Смена начиналась в шесть вечера и заканчивалась в полночь. Туда и обратно я ездил на автобусе. В общем, приносил в дом деньги. Мона пошла учиться на курсы испанского. Больше ее ни на что не хватало — пузо, зной, недомогания…
Пуэрториканцы были к нам добры. У пуэрториканца два лица: серьезное, почтительное, подобострастное — для гринго: «Чего изволите, босс?» (это мне было знакомо по уборке спаржи) и озорное, шебутное, добросердечное, приберегаемое для соотечественников. Со мной и Моной они обращались как с членами семьи. Заковыристые проблемы были им не в новинку, и вопросов они не задавали. Я исполнился к ним благодарности, хотя и не сразу уяснил причину их доброго отношения — а они видели, что бледная беременная молодая женщина и парень помладше — наверняка с ней не расписанный — ездят на автобусах, сидят на площади, выходят из подъезда старого дома неподалеку от дорогого ресторана «Ла Сарагосана» (в ресторане мы ни разу не побывали). В общем, нам сочувствовали.
Мои родичи считали, что я работаю матросом, своим Мона сказала, что преподает в школе в Нью-Йорке. До правды никто не докопается — мы слишком далеко. Письма, приходившие на имя Моны, поступали на адрес Фреда, и он пересылал их стопками раз в неделю.
Так прошло два месяца.
Сан-Хуан был для нас совсем чужим, и меня это лишь успокаивало. Пуэрториканцы верили нам на слово — ведь здесь нас не знала ни одна живая душа. Мне нравилась эта анонимность — в ней было что-то чистое, неиспорченное. Здесь я был всего лишь тощим парнишкой, живущим в комнате на улице Сан-Франсиско вместе с беременной молодой женщиной, парнишкой, который каждый вечер в пять часов садится на автобус до Исла-Верде и сходит у «Кариб-Хилтона». Питались мы, в основном, консервированным супом. Когда вечером включали свет, по углам разбегались блестящие, с лиловым отливом тараканы. В воздухе висела пыль и шум — казалось, мы не в четырех стенах живем, а посреди улицы, от одного высокого окна к другому течет людской поток даже море билось нам в стекла, захлестывая рамы доверху. Но нас никто не знал, а значит, нам нечего было стыдиться а безотрадная нищета была тут общим уделом.
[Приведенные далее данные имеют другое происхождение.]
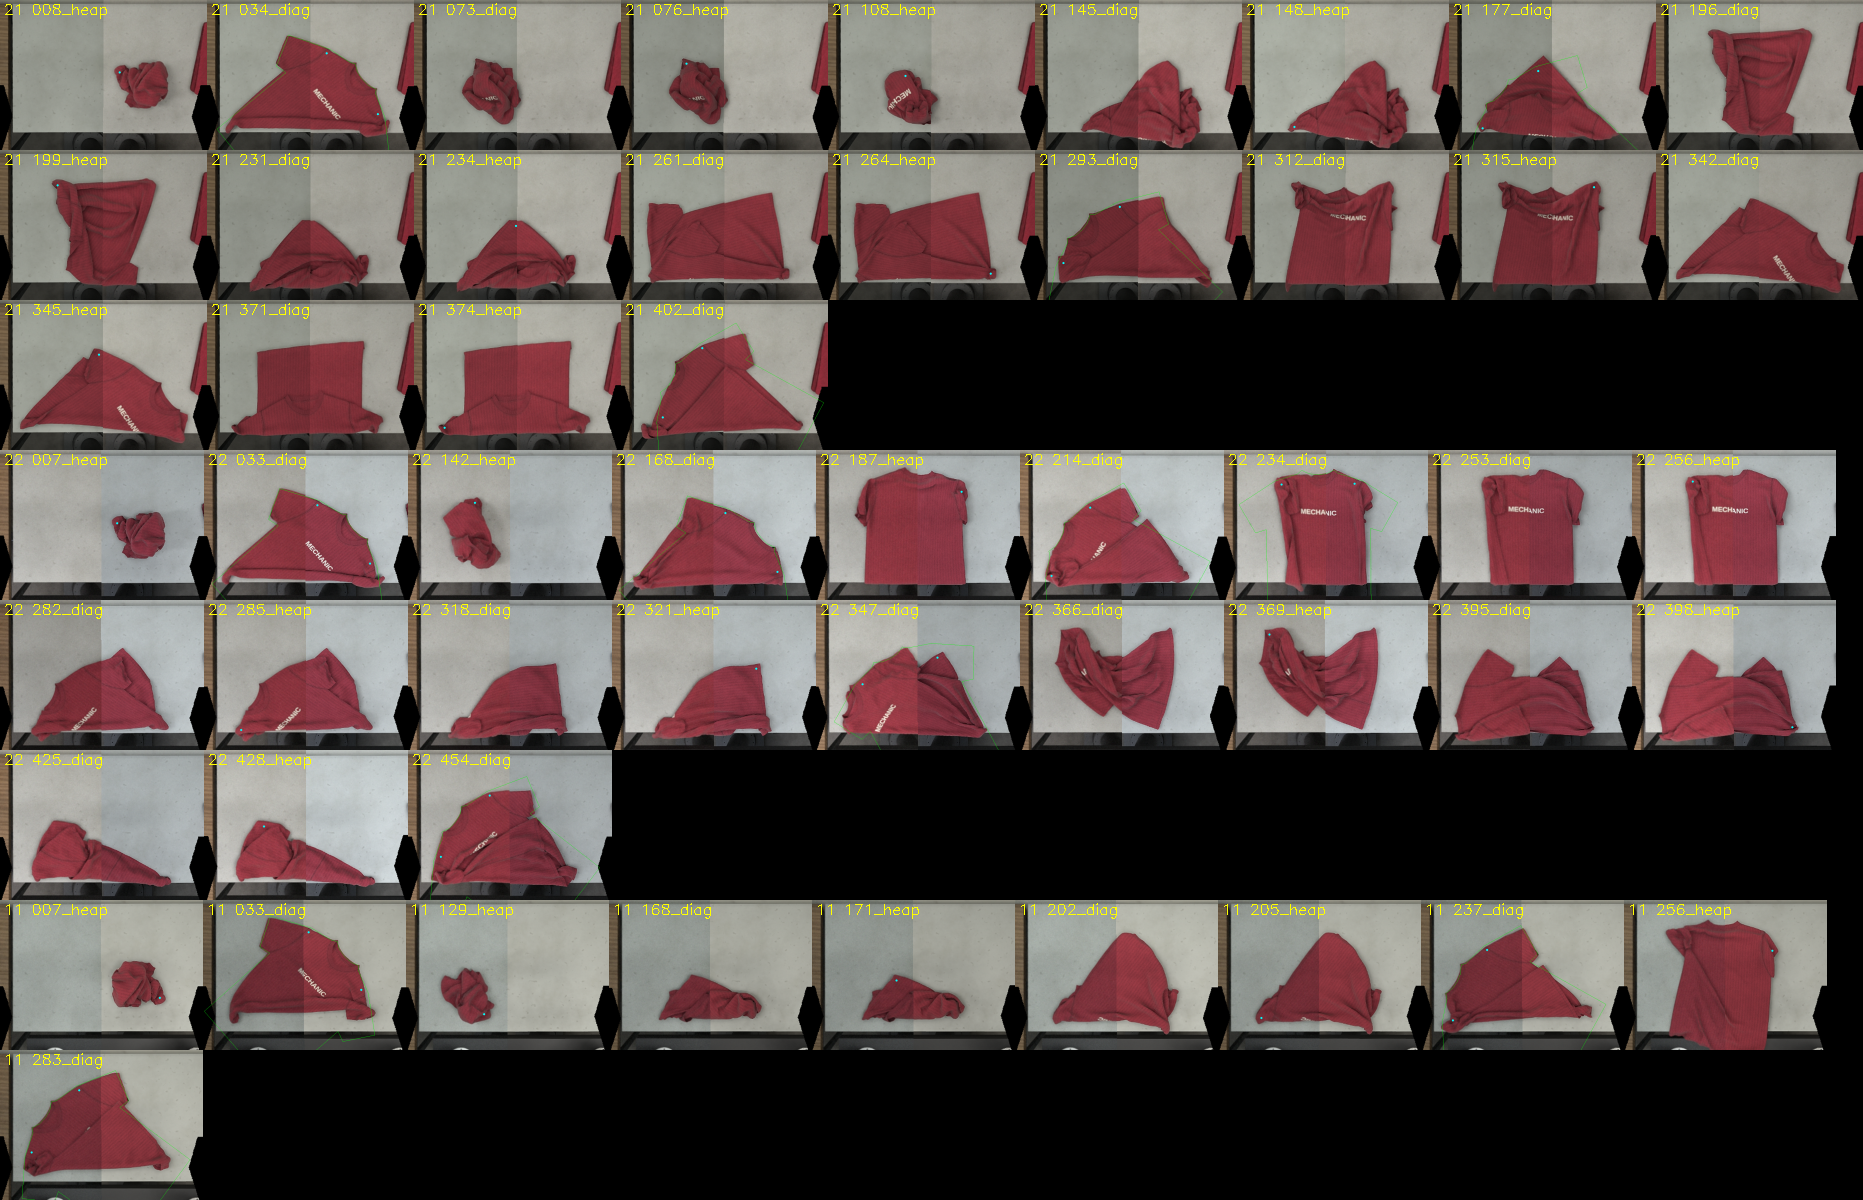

Иногда лили сильные дожди — короткие, летние. Я ходил в панаме и с зонтиком — выпендривался. Изображал опустившегося интеллектуала. Читал Грэма Грина и Лоренса Даррелла. Неплохо освоил испанский — мог объясниться, почти не переходя на английский. Перенял пуэрториканский акцент — сглатывал «с», вместо «й» произносил «дж». Мне казалось, что вне ресторана я — невидимка да и в ресторане, как оказалось, меня самого почти не замечали. В ресторане я был лишь форменным костюмом, рубашкой и галстуком-бабочкой. Мои обязанности состояли в том, чтобы отвечать на звонки по поводу бронирования столиков, провожать посетителей до места, вручать меню и желать им приятного вечера. Я зарабатывал достаточно, чтобы мы с Моной могли прокормиться, заплатить за комнату и немножко отложить на обратную дорогу. Теперь я понимал, как из одного опрометчивого решения может вырасти целая новая жизнь, идущая необратимым курсом.
Мона слабела, словно беременность была для нее болезнью, и печально озиралась в нашей каморке — тосковала по родине. Посреди ночи она просыпалась и всхлипывала. Лодыжки у нее распухли. От жары началась крапивница. Иногда она набрасывалась на меня с упреками: «Как я только могла с тобой связаться?» А иногда твердила: «Кроме тебя, у меня в жизни ничего нет. Пожалуйста, не бросай меня. Будь со мной, пока все это не кончится».
Казалось, это реплики из спектакля, в который я ввязался случайно, ненароком оказавшись на сцене. Так бывает в сумбурных, неспокойных снах, в которые проваливаешься как-то вдруг, с корабля на бал попадаешь. И как в тех снах, где все происходит неожиданно, но по какой-то абсурдной логике, я словно бы жил за кого-то другого, в чужом теле.
Однажды, опоздав на работу, я сказал менеджеру:
— Пожалуйста, простите меня за опоздание. Моя жена плохо себя чувствует — она беременна.
Менеджер был перуанец. Вылитый вождь инков с орлиным носом, тяжелым подбородком и набрякшими веками. Он уставился на меня с таким серьезным видом, что мне стало не по себе, но тут же потрепал по плечу:
— Не говори «Простите». Никогда не проси прощения, — и он погрозил мне пальцем. — Мужчины прощения не просят.